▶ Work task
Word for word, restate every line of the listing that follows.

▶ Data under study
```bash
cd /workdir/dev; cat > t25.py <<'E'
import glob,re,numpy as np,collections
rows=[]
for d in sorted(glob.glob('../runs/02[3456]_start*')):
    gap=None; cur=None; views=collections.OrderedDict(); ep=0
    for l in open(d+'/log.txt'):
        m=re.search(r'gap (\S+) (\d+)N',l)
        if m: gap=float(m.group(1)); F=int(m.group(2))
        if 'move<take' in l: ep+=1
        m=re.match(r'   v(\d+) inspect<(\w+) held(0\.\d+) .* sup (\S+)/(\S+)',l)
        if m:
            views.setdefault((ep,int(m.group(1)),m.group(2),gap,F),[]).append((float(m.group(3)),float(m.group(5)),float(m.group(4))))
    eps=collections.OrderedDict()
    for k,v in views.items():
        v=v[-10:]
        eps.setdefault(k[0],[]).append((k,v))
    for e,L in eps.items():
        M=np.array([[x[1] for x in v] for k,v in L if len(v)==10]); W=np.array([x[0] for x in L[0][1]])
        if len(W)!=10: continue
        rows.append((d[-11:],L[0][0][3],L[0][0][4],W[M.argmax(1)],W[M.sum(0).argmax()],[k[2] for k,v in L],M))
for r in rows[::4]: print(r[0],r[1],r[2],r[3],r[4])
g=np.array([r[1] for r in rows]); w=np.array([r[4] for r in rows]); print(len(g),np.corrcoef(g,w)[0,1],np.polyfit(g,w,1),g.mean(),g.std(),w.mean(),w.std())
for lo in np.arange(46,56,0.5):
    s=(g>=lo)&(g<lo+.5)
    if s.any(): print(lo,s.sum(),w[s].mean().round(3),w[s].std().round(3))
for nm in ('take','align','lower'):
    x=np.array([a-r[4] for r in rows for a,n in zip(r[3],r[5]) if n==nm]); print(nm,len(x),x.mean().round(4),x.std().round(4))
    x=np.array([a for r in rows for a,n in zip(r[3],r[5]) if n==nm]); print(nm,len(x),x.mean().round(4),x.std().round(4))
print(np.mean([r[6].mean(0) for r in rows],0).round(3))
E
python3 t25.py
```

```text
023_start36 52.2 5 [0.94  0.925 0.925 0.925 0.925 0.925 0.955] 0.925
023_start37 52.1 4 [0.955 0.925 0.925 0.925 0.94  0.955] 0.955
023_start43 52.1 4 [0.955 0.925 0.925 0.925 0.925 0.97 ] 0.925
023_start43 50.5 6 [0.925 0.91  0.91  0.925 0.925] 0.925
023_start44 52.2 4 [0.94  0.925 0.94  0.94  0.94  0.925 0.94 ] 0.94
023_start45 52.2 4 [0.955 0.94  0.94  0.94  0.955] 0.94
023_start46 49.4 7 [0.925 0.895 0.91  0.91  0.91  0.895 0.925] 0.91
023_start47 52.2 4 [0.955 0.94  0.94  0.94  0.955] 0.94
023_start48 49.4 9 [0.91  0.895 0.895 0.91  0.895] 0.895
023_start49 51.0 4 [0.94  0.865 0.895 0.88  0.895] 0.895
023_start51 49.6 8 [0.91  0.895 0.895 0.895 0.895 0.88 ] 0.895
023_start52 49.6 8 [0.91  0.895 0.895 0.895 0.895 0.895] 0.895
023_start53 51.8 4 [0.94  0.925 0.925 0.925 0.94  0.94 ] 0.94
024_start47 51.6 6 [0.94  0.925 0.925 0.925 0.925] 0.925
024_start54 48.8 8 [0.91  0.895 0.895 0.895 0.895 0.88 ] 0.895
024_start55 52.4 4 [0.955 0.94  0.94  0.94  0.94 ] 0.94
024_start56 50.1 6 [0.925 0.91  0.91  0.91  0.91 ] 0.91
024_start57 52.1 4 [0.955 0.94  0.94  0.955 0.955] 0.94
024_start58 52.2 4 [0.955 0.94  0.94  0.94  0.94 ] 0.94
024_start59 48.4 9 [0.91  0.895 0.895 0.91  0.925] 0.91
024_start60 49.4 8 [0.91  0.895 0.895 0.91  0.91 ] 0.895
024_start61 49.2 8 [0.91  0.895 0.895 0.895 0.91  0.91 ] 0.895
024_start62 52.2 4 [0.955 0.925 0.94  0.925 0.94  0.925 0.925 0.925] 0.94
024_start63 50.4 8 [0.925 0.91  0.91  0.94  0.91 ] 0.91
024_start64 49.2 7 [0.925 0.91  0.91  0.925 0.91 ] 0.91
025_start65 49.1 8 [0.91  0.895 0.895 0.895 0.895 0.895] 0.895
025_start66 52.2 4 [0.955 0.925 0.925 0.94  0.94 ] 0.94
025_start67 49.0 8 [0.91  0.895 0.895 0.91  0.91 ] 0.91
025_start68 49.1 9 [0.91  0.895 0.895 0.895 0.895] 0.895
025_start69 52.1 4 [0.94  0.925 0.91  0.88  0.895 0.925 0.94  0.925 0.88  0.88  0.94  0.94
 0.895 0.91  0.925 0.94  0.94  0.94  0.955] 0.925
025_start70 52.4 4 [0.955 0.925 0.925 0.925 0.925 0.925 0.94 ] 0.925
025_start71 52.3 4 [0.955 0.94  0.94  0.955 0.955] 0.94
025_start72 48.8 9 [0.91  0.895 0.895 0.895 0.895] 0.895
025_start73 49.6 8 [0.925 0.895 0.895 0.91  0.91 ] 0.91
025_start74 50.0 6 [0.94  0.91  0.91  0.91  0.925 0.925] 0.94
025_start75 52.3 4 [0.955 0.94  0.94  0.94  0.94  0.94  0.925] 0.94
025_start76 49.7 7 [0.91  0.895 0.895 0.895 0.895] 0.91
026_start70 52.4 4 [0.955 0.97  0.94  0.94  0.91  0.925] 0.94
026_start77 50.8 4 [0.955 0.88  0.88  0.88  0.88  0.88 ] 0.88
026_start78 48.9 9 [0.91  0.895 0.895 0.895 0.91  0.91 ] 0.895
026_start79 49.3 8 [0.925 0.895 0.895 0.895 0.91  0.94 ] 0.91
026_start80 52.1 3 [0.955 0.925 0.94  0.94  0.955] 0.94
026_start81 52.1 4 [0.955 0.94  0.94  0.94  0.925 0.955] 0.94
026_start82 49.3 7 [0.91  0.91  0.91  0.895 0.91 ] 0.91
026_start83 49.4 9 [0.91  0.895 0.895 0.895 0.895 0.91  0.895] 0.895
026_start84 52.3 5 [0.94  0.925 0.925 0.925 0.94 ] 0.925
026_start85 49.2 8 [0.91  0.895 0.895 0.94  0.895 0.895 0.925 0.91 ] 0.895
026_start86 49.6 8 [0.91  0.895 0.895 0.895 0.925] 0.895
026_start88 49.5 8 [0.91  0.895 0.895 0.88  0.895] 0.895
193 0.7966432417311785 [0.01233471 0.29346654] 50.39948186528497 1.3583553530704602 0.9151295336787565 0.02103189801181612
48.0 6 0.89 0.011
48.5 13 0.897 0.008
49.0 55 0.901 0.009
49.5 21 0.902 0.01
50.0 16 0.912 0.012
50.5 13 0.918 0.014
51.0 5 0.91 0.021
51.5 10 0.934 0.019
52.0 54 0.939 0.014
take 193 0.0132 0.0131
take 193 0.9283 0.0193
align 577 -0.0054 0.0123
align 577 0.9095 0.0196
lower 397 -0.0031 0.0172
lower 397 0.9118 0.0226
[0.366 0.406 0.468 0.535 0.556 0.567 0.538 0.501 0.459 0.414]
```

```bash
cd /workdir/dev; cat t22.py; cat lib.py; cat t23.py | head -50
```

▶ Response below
```bash
cd /workdir/dev; cat > t25.py <<'E'
import glob,re,numpy as np,collections
rows=[]
for d in sorted(glob.glob('../runs/02[3456]_start*')):
    gap=None; cur=None; views=collections.OrderedDict(); ep=0
    for l in open(d+'/log.txt'):
        m=re.search(r'gap (\S+) (\d+)N',l)
        if m: gap=float(m.group(1)); F=int(m.group(2))
        if 'move<take' in l: ep+=1
        m=re.match(r'   v(\d+) inspect<(\w+) held(0\.\d+) .* sup (\S+)/(\S+)',l)
        if m:
            views.setdefault((ep,int(m.group(1)),m.group(2),gap,F),[]).append((float(m.group(3)),float(m.group(5)),float(m.group(4))))
    eps=collections.OrderedDict()
    for k,v in views.items():
        v=v[-10:]
        eps.setdefault(k[0],[]).append((k,v))
    for e,L in eps.items():
        M=np.array([[x[1] for x in v] for k,v in L if len(v)==10]); W=np.array([x[0] for x in L[0][1]])
        if len(W)!=10: continue
        rows.append((d[-11:],L[0][0][3],L[0][0][4],W[M.argmax(1)],W[M.sum(0).argmax()],[k[2] for k,v in L],M))
for r in rows[::4]: print(r[0],r[1],r[2],r[3],r[4])
g=np.array([r[1] for r in rows]); w=np.array([r[4] for r in rows]); print(len(g),np.corrcoef(g,w)[0,1],np.polyfit(g,w,1),g.mean(),g.std(),w.mean(),w.std())
for lo in np.arange(46,56,0.5):
    s=(g>=lo)&(g<lo+.5)
    if s.any(): print(lo,s.sum(),w[s].mean().round(3),w[s].std().round(3))
for nm in ('take','align','lower'):
    x=np.array([a-r[4] for r in rows for a,n in zip(r[3],r[5]) if n==nm]); print(nm,len(x),x.mean().round(4),x.std().round(4))
    x=np.array([a for r in rows for a,n in zip(r[3],r[5]) if n==nm]); print(nm,len(x),x.mean().round(4),x.std().round(4))
print(np.mean([r[6].mean(0) for r in rows],0).round(3))
E
python3 t25.py
```

```text
023_start36 52.2 5 [0.94  0.925 0.925 0.925 0.925 0.925 0.955] 0.925
023_start37 52.1 4 [0.955 0.925 0.925 0.925 0.94  0.955] 0.955
023_start43 52.1 4 [0.955 0.925 0.925 0.925 0.925 0.97 ] 0.925
023_start43 50.5 6 [0.925 0.91  0.91  0.925 0.925] 0.925
023_start44 52.2 4 [0.94  0.925 0.94  0.94  0.94  0.925 0.94 ] 0.94
023_start45 52.2 4 [0.955 0.94  0.94  0.94  0.955] 0.94
023_start46 49.4 7 [0.925 0.895 0.91  0.91  0.91  0.895 0.925] 0.91
023_start47 52.2 4 [0.955 0.94  0.94  0.94  0.955] 0.94
023_start48 49.4 9 [0.91  0.895 0.895 0.91  0.895] 0.895
023_start49 51.0 4 [0.94  0.865 0.895 0.88  0.895] 0.895
023_start51 49.6 8 [0.91  0.895 0.895 0.895 0.895 0.88 ] 0.895
023_start52 49.6 8 [0.91  0.895 0.895 0.895 0.895 0.895] 0.895
023_start53 51.8 4 [0.94  0.925 0.925 0.925 0.94  0.94 ] 0.94
024_start47 51.6 6 [0.94  0.925 0.925 0.925 0.925] 0.925
024_start54 48.8 8 [0.91  0.895 0.895 0.895 0.895 0.88 ] 0.895
024_start55 52.4 4 [0.955 0.94  0.94  0.94  0.94 ] 0.94
024_start56 50.1 6 [0.925 0.91  0.91  0.91  0.91 ] 0.91
024_start57 52.1 4 [0.955 0.94  0.94  0.955 0.955] 0.94
024_start58 52.2 4 [0.955 0.94  0.94  0.94  0.94 ] 0.94
024_start59 48.4 9 [0.91  0.895 0.895 0.91  0.925] 0.91
024_start60 49.4 8 [0.91  0.895 0.895 0.91  0.91 ] 0.895
024_start61 49.2 8 [0.91  0.895 0.895 0.895 0.91  0.91 ] 0.895
024_start62 52.2 4 [0.955 0.925 0.94  0.925 0.94  0.925 0.925 0.925] 0.94
024_start63 50.4 8 [0.925 0.91  0.91  0.94  0.91 ] 0.91
024_start64 49.2 7 [0.925 0.91  0.91  0.925 0.91 ] 0.91
025_start65 49.1 8 [0.91  0.895 0.895 0.895 0.895 0.895] 0.895
025_start66 52.2 4 [0.955 0.925 0.925 0.94  0.94 ] 0.94
025_start67 49.0 8 [0.91  0.895 0.895 0.91  0.91 ] 0.91
025_start68 49.1 9 [0.91  0.895 0.895 0.895 0.895] 0.895
025_start69 52.1 4 [0.94  0.925 0.91  0.88  0.895 0.925 0.94  0.925 0.88  0.88  0.94  0.94
 0.895 0.91  0.925 0.94  0.94  0.94  0.955] 0.925
025_start70 52.4 4 [0.955 0.925 0.925 0.925 0.925 0.925 0.94 ] 0.925
025_start71 52.3 4 [0.955 0.94  0.94  0.955 0.955] 0.94
025_start72 48.8 9 [0.91  0.895 0.895 0.895 0.895] 0.895
025_start73 49.6 8 [0.925 0.895 0.895 0.91  0.91 ] 0.91
025_start74 50.0 6 [0.94  0.91  0.91  0.91  0.925 0.925] 0.94
025_start75 52.3 4 [0.955 0.94  0.94  0.94  0.94  0.94  0.925] 0.94
025_start76 49.7 7 [0.91  0.895 0.895 0.895 0.895] 0.91
026_start70 52.4 4 [0.955 0.97  0.94  0.94  0.91  0.925] 0.94
026_start77 50.8 4 [0.955 0.88  0.88  0.88  0.88  0.88 ] 0.88
026_start78 48.9 9 [0.91  0.895 0.895 0.895 0.91  0.91 ] 0.895
026_start79 49.3 8 [0.925 0.895 0.895 0.895 0.91  0.94 ] 0.91
026_start80 52.1 3 [0.955 0.925 0.94  0.94  0.955] 0.94
026_start81 52.1 4 [0.955 0.94  0.94  0.94  0.925 0.955] 0.94
026_start82 49.3 7 [0.91  0.91  0.91  0.895 0.91 ] 0.91
026_start83 49.4 9 [0.91  0.895 0.895 0.895 0.895 0.91  0.895] 0.895
026_start84 52.3 5 [0.94  0.925 0.925 0.925 0.94 ] 0.925
026_start85 49.2 8 [0.91  0.895 0.895 0.94  0.895 0.895 0.925 0.91 ] 0.895
026_start86 49.6 8 [0.91  0.895 0.895 0.895 0.925] 0.895
026_start88 49.5 8 [0.91  0.895 0.895 0.88  0.895] 0.895
193 0.7966432417311785 [0.01233471 0.29346654] 50.39948186528497 1.3583553530704602 0.9151295336787565 0.02103189801181612
48.0 6 0.89 0.011
48.5 13 0.897 0.008
49.0 55 0.901 0.009
49.5 21 0.902 0.01
50.0 16 0.912 0.012
50.5 13 0.918 0.014
51.0 5 0.91 0.021
51.5 10 0.934 0.019
52.0 54 0.939 0.014
take 193 0.0132 0.0131
take 193 0.9283 0.0193
align 577 -0.0054 0.0123
align 577 0.9095 0.0196
lower 397 -0.0031 0.0172
lower 397 0.9118 0.0226
[0.366 0.406 0.468 0.535 0.556 0.567 0.538 0.501 0.459 0.414]
```

```bash
cd /workdir/dev; cat t22.py; cat lib.py; cat t23.py | head -50
```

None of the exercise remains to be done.